To explain this it’s necessary to give a brief overview of how the privatised railway was meant to work. Crudely, the competition in the system is meant to occur when various private companies bid for the right to run services on a particular line for a fixed period of time. These franchises will generally be awarded to the bidder that asks for the least subsidy, in the case of loss-making parts of the network, or offers the government the most premium payments, where services are profitable. Bidders will set premium payments at such a level that they can also afford to hive off some profits as dividends to shareholders. While proponents of privatisation accept that some money will leak out of the system, they contend that this is more than compensated for by the efficiency and innovation of the private operators.

Unfortunately experience suggests that this isn’t the case.
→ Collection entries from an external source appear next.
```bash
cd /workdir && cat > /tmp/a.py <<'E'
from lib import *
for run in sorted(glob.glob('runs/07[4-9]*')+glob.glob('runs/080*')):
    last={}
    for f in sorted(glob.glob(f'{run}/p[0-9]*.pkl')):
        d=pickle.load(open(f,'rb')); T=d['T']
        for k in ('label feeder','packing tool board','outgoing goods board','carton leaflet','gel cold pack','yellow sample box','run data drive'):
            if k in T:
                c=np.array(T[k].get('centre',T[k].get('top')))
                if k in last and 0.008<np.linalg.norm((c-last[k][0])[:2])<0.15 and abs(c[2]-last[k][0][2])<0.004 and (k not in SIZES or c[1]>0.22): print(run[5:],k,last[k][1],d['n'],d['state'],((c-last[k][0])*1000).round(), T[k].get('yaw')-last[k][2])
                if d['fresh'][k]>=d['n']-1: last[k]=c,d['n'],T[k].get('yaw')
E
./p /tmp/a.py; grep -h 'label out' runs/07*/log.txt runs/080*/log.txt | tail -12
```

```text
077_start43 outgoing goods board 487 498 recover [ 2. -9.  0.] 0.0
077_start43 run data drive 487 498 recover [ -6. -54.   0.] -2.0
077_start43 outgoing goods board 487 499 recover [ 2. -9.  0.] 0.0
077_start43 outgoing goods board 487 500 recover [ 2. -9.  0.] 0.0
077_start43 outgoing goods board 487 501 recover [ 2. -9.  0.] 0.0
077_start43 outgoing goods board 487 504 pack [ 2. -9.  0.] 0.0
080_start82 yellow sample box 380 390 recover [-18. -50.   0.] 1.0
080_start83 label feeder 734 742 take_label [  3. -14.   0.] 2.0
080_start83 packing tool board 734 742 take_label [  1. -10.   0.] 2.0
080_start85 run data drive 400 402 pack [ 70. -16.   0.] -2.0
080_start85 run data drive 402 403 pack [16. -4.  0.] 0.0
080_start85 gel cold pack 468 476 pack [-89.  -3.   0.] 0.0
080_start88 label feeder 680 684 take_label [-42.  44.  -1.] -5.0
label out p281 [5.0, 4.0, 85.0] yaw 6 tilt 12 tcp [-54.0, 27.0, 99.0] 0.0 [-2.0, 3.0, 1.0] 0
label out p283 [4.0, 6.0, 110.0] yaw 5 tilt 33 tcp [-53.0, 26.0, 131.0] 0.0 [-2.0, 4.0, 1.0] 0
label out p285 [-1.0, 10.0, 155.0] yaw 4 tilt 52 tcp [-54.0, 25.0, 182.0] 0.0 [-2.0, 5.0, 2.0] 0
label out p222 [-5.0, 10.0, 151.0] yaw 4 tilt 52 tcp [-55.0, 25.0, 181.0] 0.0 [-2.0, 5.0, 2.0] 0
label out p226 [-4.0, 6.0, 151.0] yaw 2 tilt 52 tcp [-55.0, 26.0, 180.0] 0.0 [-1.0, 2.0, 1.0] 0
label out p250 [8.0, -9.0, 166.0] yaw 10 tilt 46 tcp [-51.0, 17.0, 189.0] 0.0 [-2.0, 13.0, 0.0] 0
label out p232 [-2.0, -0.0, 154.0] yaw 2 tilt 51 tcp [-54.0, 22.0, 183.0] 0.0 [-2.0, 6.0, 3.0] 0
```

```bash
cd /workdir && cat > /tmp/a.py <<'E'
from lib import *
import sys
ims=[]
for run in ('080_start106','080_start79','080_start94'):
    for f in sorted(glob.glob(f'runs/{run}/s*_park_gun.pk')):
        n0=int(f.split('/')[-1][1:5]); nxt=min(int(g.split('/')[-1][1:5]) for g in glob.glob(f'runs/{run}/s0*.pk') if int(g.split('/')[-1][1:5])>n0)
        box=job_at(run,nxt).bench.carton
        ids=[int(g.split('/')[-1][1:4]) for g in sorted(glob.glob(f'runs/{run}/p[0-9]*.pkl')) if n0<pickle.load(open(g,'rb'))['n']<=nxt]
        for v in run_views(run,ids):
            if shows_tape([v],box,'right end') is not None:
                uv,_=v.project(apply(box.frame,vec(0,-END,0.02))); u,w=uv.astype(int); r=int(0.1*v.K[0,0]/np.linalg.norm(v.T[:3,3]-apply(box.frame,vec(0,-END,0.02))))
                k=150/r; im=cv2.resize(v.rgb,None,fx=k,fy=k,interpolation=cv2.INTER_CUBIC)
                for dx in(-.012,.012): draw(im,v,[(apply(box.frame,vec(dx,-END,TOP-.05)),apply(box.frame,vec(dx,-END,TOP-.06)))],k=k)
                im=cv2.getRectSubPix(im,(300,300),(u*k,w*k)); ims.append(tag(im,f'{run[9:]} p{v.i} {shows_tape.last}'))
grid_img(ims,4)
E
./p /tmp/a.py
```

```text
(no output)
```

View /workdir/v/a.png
In fact recent experience of East Coast has shown that a public operator can be as successful – if not more so – than a private one. New faster services, improved punctuality, high customer satisfaction, and a concerted effort to attract business customers have all been delivered. And this has been achieved without any shareholders to pay, allowing all £640m of profits from the last four years to be returned to the Treasury.

Tory ministers, embarrassed about the success of a publicly operated railway, are attempting to undermine Labour’s plans to keep East Coast public. Following the West Coast debacle, their new franchising timetable sees the reprivatisation of East Coast brought forward to February 2015 – three months before the next general election. I’ve started a campaign against the plans, and hope to secure a debate in the new parliamentary session.

But I would argue that a future Labour government should go further than just preserving East Coast as a public operator. As the well-researched Rebuilding Rail report sets out, the remaining private franchises could be allowed to run their course. Major intercity routes could be transferred to East Coast’s parent company Directly Operated Railways. Regional franchises could be devolved to groups of local authorities, as is suggested in Labour’s policy review. These public operators could then work closely with infrastructure provider Network Rail – also publicly owned – to reduce costs, which the McNulty report concluded were 40 per cent higher in Britain compared to publicly operated railways on the continent.

So ensuring East Coast remains public should be the first priority. But Labour should look seriously at expanding public involvement in the railway in the future, not because public is best in principle, but because it offers the best prospect of reducing costs across the industry. This could, in turn, boost Labour’s own fiscal credibility in the eyes of the electorate.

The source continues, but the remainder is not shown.